L'exposition de la Fondation Gianadda à Martigny (Suisse), à l'occasion du centenaire de la naissance de ce peintre est troublante, étonnante, elle interpelle.
Elle interpelle autant par le choix des sujets, leur représentation, que par les couleurs pastel, délavées, vues à travers un filtre, le filtre de notre conscience.
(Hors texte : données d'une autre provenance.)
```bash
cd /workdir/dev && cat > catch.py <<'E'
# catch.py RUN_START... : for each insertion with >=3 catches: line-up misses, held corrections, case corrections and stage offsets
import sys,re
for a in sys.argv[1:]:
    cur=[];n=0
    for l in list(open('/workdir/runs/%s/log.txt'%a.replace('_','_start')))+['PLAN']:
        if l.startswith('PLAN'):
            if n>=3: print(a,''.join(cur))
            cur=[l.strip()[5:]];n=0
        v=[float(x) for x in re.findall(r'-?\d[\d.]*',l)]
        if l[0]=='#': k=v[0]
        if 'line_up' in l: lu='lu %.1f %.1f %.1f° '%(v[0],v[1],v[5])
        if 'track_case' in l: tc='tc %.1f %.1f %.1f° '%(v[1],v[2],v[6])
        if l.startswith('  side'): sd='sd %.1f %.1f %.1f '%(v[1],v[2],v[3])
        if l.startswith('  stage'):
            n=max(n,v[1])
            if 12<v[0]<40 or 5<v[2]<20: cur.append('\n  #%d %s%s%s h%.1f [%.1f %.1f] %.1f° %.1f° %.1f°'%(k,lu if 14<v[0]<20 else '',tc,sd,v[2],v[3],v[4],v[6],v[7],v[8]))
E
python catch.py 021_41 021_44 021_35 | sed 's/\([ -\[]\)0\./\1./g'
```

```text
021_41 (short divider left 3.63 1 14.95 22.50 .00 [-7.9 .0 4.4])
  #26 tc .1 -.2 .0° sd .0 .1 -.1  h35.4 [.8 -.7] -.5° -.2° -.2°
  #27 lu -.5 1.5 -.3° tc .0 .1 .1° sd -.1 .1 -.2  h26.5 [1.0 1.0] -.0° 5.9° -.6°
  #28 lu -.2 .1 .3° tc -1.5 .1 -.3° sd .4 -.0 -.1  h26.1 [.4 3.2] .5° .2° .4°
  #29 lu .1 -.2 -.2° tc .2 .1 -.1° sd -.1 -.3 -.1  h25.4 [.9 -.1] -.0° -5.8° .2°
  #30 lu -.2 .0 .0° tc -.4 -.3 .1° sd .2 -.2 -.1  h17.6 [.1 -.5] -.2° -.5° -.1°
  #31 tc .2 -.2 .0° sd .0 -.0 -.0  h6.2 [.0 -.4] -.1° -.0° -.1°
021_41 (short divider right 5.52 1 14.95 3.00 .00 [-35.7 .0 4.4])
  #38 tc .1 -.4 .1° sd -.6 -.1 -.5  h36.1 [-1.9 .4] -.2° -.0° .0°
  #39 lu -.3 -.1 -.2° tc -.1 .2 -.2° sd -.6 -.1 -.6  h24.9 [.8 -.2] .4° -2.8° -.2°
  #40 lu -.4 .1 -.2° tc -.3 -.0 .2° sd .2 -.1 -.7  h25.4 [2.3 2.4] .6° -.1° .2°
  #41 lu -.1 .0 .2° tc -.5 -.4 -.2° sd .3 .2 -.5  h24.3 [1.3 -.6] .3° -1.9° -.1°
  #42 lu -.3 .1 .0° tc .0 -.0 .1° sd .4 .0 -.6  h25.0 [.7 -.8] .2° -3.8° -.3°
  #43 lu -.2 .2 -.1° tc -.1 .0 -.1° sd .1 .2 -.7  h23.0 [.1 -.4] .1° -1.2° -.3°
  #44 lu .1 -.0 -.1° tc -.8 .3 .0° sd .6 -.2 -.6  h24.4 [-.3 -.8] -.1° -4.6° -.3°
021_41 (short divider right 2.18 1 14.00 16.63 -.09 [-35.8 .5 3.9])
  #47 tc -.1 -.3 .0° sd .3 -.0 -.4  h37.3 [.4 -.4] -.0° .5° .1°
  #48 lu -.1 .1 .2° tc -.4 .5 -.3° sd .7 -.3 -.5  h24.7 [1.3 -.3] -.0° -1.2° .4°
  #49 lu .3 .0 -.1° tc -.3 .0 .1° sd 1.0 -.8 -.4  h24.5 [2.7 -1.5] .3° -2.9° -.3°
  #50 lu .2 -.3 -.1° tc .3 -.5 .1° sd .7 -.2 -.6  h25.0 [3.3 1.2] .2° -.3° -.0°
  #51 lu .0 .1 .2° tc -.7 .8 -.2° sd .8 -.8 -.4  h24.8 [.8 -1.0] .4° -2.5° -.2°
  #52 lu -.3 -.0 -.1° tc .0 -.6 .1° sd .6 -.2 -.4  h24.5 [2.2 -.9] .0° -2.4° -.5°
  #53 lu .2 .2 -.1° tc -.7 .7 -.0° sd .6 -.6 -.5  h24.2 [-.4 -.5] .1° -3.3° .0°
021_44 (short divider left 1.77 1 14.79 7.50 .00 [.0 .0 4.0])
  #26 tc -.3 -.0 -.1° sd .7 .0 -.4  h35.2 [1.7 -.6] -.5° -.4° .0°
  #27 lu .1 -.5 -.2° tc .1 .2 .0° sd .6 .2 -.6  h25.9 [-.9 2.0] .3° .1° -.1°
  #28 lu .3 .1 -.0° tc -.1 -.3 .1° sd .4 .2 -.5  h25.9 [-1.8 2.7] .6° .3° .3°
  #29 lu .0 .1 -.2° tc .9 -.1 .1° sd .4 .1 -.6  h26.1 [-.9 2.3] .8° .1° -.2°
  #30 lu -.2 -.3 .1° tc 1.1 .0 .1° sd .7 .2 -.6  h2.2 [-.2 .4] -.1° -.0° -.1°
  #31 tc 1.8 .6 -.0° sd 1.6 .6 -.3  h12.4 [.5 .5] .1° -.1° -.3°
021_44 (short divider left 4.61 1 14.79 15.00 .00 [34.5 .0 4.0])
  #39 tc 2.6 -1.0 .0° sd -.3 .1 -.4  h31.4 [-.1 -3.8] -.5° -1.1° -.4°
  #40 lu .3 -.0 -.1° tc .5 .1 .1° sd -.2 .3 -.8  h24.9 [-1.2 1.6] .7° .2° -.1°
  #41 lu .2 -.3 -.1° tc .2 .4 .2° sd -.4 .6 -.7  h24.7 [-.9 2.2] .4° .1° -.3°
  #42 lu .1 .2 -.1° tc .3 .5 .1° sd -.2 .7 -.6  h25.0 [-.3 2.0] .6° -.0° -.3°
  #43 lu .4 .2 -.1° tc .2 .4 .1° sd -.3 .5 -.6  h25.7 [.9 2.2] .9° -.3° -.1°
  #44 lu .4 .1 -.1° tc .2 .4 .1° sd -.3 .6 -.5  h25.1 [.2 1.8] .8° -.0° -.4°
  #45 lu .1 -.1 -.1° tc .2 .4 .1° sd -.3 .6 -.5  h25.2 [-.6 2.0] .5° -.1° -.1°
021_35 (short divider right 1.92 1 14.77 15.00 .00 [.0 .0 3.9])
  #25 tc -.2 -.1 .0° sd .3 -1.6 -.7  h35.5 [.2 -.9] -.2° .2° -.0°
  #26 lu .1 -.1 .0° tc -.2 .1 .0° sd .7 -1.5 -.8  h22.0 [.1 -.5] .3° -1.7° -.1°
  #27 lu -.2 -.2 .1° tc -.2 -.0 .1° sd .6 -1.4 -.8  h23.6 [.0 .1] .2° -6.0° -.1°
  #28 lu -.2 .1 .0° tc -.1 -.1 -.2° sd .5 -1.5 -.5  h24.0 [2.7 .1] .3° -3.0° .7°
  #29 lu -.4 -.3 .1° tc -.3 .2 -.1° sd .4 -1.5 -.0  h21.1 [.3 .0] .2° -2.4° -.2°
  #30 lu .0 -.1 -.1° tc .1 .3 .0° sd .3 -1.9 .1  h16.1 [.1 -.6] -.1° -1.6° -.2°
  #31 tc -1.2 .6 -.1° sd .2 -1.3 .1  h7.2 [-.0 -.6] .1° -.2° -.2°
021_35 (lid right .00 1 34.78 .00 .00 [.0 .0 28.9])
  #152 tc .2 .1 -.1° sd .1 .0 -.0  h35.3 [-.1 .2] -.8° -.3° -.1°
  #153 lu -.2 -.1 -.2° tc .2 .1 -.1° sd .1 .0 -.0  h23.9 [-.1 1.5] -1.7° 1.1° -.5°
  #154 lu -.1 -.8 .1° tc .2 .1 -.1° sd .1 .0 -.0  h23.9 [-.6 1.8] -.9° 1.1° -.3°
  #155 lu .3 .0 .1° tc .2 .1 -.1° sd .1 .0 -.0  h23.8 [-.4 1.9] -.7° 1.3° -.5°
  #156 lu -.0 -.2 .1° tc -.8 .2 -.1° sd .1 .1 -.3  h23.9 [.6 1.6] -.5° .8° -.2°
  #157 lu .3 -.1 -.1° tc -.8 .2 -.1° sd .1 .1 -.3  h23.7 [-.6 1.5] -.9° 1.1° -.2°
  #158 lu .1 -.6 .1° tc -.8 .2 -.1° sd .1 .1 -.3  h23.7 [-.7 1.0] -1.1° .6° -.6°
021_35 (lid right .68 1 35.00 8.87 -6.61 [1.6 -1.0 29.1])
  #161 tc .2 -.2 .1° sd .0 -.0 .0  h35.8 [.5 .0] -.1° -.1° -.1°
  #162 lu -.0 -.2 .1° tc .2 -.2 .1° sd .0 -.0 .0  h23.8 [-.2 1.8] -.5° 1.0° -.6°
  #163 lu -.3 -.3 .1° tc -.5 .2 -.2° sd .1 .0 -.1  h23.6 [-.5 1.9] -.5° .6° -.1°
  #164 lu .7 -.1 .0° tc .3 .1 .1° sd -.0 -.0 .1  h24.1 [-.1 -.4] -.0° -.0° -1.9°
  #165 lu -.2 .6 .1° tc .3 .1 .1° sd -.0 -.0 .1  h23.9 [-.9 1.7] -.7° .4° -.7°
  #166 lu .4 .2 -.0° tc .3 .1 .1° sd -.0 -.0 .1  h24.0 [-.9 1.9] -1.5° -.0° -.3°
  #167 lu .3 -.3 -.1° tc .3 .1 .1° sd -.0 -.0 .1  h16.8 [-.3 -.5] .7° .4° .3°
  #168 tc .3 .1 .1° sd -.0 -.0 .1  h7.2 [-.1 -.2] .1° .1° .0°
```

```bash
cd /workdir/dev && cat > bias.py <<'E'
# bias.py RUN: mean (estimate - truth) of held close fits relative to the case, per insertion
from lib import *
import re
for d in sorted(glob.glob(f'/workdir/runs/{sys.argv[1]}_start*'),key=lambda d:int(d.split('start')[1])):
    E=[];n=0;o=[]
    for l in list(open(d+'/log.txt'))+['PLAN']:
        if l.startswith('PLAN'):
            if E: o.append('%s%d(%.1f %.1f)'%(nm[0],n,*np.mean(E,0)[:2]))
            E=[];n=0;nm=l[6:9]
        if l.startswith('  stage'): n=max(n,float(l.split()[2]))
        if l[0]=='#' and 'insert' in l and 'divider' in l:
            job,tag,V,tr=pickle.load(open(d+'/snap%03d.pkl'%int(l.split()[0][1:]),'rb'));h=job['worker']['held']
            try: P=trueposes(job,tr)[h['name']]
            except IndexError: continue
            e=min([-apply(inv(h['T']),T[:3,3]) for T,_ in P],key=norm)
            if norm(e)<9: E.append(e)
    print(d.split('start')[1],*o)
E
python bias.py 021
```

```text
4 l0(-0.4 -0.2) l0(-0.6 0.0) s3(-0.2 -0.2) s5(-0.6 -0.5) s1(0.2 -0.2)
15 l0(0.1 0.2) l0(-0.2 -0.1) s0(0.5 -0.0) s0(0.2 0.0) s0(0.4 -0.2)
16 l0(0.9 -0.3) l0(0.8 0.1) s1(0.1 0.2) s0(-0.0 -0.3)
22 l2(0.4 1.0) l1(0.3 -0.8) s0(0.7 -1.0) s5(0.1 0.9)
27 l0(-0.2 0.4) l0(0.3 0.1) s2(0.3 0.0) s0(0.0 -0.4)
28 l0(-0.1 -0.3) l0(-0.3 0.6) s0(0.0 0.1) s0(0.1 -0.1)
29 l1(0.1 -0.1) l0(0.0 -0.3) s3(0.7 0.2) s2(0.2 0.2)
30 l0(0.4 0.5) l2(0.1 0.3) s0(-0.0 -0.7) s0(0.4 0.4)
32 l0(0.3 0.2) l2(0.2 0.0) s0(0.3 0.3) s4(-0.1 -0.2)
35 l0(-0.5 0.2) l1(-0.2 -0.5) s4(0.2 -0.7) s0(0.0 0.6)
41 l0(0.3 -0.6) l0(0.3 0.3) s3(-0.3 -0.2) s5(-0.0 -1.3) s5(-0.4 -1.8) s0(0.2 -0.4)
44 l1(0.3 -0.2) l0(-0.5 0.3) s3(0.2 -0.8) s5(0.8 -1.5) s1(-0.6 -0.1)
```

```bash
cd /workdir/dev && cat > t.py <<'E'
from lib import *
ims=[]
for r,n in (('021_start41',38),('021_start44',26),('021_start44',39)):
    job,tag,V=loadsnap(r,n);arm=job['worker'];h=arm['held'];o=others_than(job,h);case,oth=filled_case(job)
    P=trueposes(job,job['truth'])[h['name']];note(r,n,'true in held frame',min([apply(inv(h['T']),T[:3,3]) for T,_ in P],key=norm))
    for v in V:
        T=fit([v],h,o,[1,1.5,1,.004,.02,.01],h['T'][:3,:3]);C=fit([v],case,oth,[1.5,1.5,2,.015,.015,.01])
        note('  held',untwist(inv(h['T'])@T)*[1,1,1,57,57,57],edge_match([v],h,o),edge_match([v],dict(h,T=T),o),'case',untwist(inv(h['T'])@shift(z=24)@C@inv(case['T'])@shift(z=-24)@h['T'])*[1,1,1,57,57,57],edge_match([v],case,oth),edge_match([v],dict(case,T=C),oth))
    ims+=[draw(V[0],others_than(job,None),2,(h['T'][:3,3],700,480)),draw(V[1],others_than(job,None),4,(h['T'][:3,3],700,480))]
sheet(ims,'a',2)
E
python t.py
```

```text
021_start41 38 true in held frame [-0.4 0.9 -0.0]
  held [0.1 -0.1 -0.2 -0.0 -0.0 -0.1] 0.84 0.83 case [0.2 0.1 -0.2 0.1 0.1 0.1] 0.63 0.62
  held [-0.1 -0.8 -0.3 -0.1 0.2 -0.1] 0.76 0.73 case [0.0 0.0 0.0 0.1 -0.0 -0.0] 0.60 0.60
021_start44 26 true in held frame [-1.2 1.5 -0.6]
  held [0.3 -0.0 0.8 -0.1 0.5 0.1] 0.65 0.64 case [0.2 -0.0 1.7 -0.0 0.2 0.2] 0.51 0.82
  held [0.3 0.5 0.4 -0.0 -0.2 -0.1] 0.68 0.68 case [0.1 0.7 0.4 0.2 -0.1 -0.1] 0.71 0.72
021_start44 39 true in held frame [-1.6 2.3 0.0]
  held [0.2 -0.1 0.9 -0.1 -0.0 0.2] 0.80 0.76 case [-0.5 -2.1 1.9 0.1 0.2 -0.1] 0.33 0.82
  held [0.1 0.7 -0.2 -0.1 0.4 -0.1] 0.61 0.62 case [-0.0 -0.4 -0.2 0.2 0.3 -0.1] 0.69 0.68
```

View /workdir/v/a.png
Dans Le Salon (II), réalisé en 1942, et normalement exposé au Museum of Modern Art New York, le peintre met en scène trois personnages : une jeune fille lisant un livre par terre, dans une position décidément inconfortable, un chat beige, presque blanc, qui observe le livre, et assise alanguie sur un divan, une deuxième jeune fille, le bras caressant le dos du divan, la tête rejetée en arrière, yeux parfaitement clos, dans une posture toute sensuelle et sexuelle.
La jeune fille à la jupe bleue, chemisier noir et petit boléro rouge, a les joues rouges, les jambes écartées, ou plus exactement, un pied sur le sol et l'autre relevé sur le divan. L'allusion est parfaite, bien que Balthus se soit défendu souvent de peindre de l'érotisme... "L'érotisme est dans l'oeil de celui qui regarde " a-t-il dit.
Ahmad Jamal égraine ses notes fluides et ses gestes précis sur le clavier...
Les jeunes filles de Balthus rêves de moments érotiques, nos yeux les perçoivent, le peintre lui, ne voulait saisir et restituer que "le caractère divin de la vie et du monde familier". L'amour, la sensualité, la jouissance, l'abandon, l'extase qui en résulte parfois, ne sont-ils pas justement, les parfaits moments de divinité accordé sur cette Terre ? Tout comme certains moments intenses et intemporels de la musique ? Celle d'Hamad Jamal, justement ?
S.R.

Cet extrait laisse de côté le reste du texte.